Showing posts with label mistakes. Show all posts
Showing posts with label mistakes. Show all posts

Thursday, September 15, 2011

Tuesday Morning

SO MY BOSS CALLS ME THIS TUESDAY MORNING TO GET MORE DETAILS ABOUT THE MISTAKE THAT i MADE AT WORK.  i'M NOT FEELING AT ALL EASY ABOUT THIS.  I STILL FEEL SHAKY FROM IT AND i'M WORRIED ABOUT LOSING MY JOB. tHE COWORKER WHO WAS MY CHARGE NURSE ADVISED ME NOT TO TELL THE PATIENT ABOUT THE MISTAKE AND i TOOK HER ADVICE WHICH WAS REALLY STUPID.  i WAS EXTREMELY TIRED AND CONFUSED AND SOMETIMES iJUST DON'T KNOW WHY i DO THE THINGS i DO.  i HAVE NEVER BEEN ABLE TO TRUST THIS PERSON BEFORE, WHERE THE HELL DID i GET THE IDEA THAt I could trust her that day? 

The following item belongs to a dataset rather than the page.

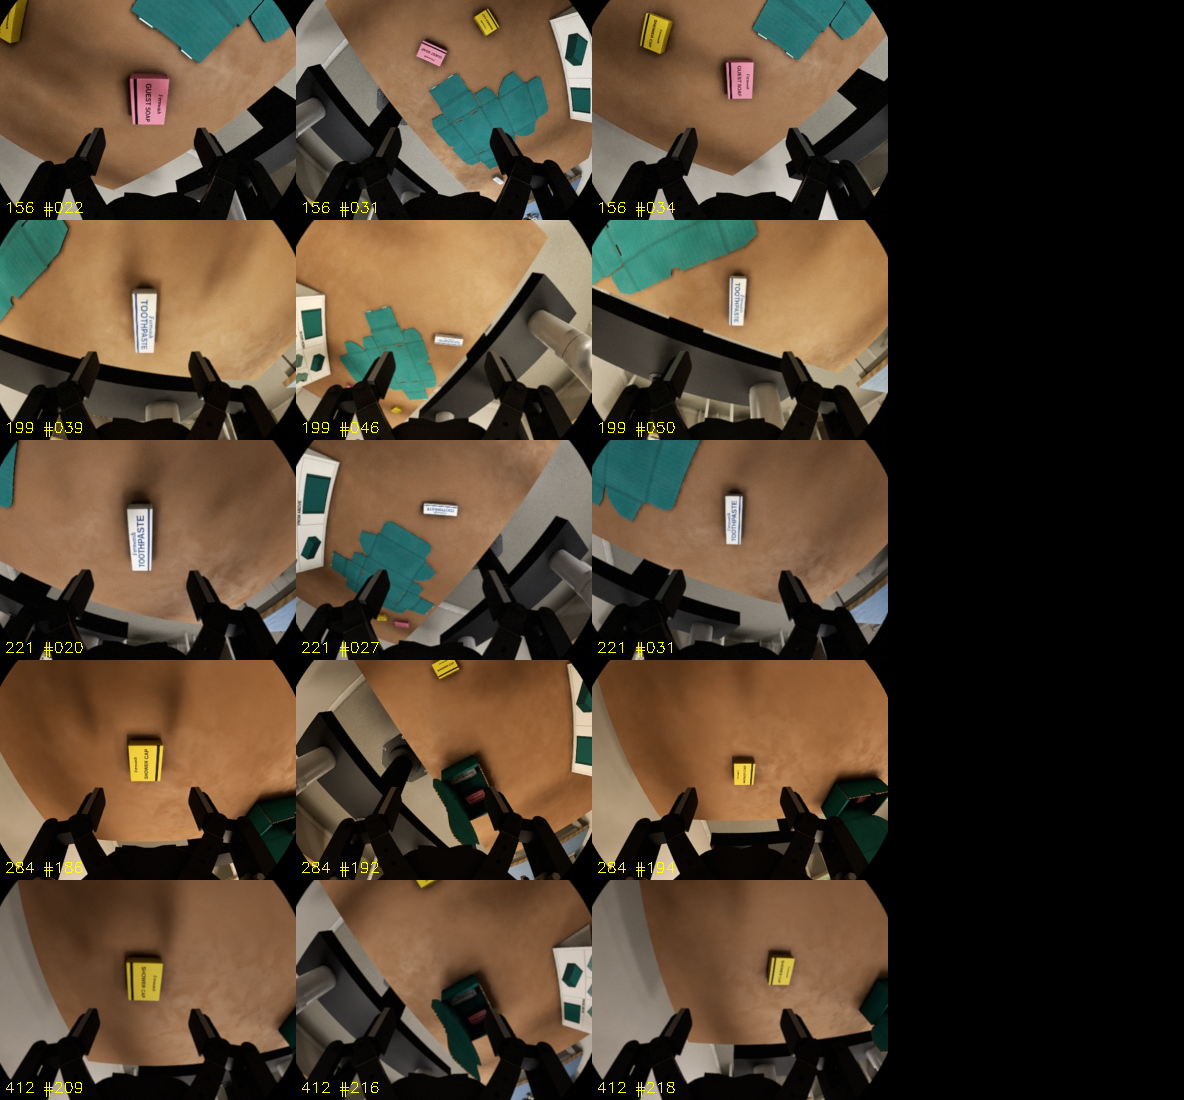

i was exhausted and had an emergency  that night and one of my patients was having a melt down and after the emergency. i was somewhat flustered because I could not get in touch with the doctor to ask him a vital question about this patient and as I was waiting for his phone call I decided to hurry and get my meds out.  i ended up accidently switching up my the patients meds and when i discovered this i was horrified.  i didn't tell the patient right away because i was trying to calm myself down and i didn't want to scare her.  i never completely calmed down and decided that i would wait until my patient was more awake before i explained what happened.  when the charge nurse asked me about whether i had told her or not.  i told her not yet.  she said, "no don't tell her". then she gave me a speech about how the patient's doctor would take care of it.

i knew better, but i was so sleepy that i wasn't thinking clearly. so , i did not override her.  i took her advice.  she also advised me not to put a note in the chart which i had written.  i said to her , "but they need a record in case something happens".  she said, "no". still shaken from the earlier events, i took her advice.  i'm uspet with myself for using poor judgement.  " i've used poor judgement in many matters involving my own life. i tend to be a little more cautious with someone elses.

the thing is: even with policies for transparency, many nurses think that you should not tell when you make a mistake.  many nurses.  so, mistakes still go unreported.  i've been told by numerous nurse that they never report med errors.  i always try to report med errors myself, because you have to consider the welfare of the patient.  and they need to report if something goes wrong.

i've learned a very valuable lesson.  follow my gut and don't let your charge nurse talk you out of doing the right thing.

anyway. it is kind of scary how little integrity someone has and how you can be convinced to compromise your own values if you are not thinking clearly.  always think. 

the biggest problem with society today is that we don't have the courage of our convictions--a psychology teacher that i had once said this in a lecture.

maybe is should go back to school.

Tuesday, September 13, 2011

Shift

I tried not to move.  I tried to stay still, but the thing is...I'm uncomfortable.  With myself.  What most people do when they are uncomfortable with themselves is try to change their external environment. This works temporarily.  But, for permanent relief, it is the inner environment that needs changing.

So.

Last night I was uncomfortable with how I was feeling.  I don't know what emotions presented themselves, but I was tired and didn't want to be at work.  Eventually, I ended up doing something wrong and that didn't help me feel any better.  Usually when I do something wrong it makes me feel worse.  I beat myself up, call myself names and complain the whole damned night.  I didn't do that last night.

What I did was just didn't try to talk myself into saying that things are what they are not.  I just accepted the fact that I  crappy.  That I screwed up at work and left it at that.  I don't feel good about what I did but I decided not to dwell on it and to do things differently next time.

I keep mulling over my decision to move.  I'm still not sure that that is the best thing for me to do.  For one thing, I'm nowhere near ready to move. For another thing, I haven't reached my goal yet.
I feel that if you say something, you should mean it and stick to the program.  I have to stick to the program. 

I want to write.  I want to write and publish a novel.  I won't move until I do that.  Not only that...interesting working with Doc C. I like working with his patients and I'm trying to understand what it is he does. It's hard sometimes to understand what he's doing. But, I'm getting better at it.  I've never been one to just follow instructions without asking questions.
I'm learning to do things a little differently than I used to.
It's difficult.  But, I think I have time to learn.
Sometimes time is all you need...and maybe a little patience to go along with it.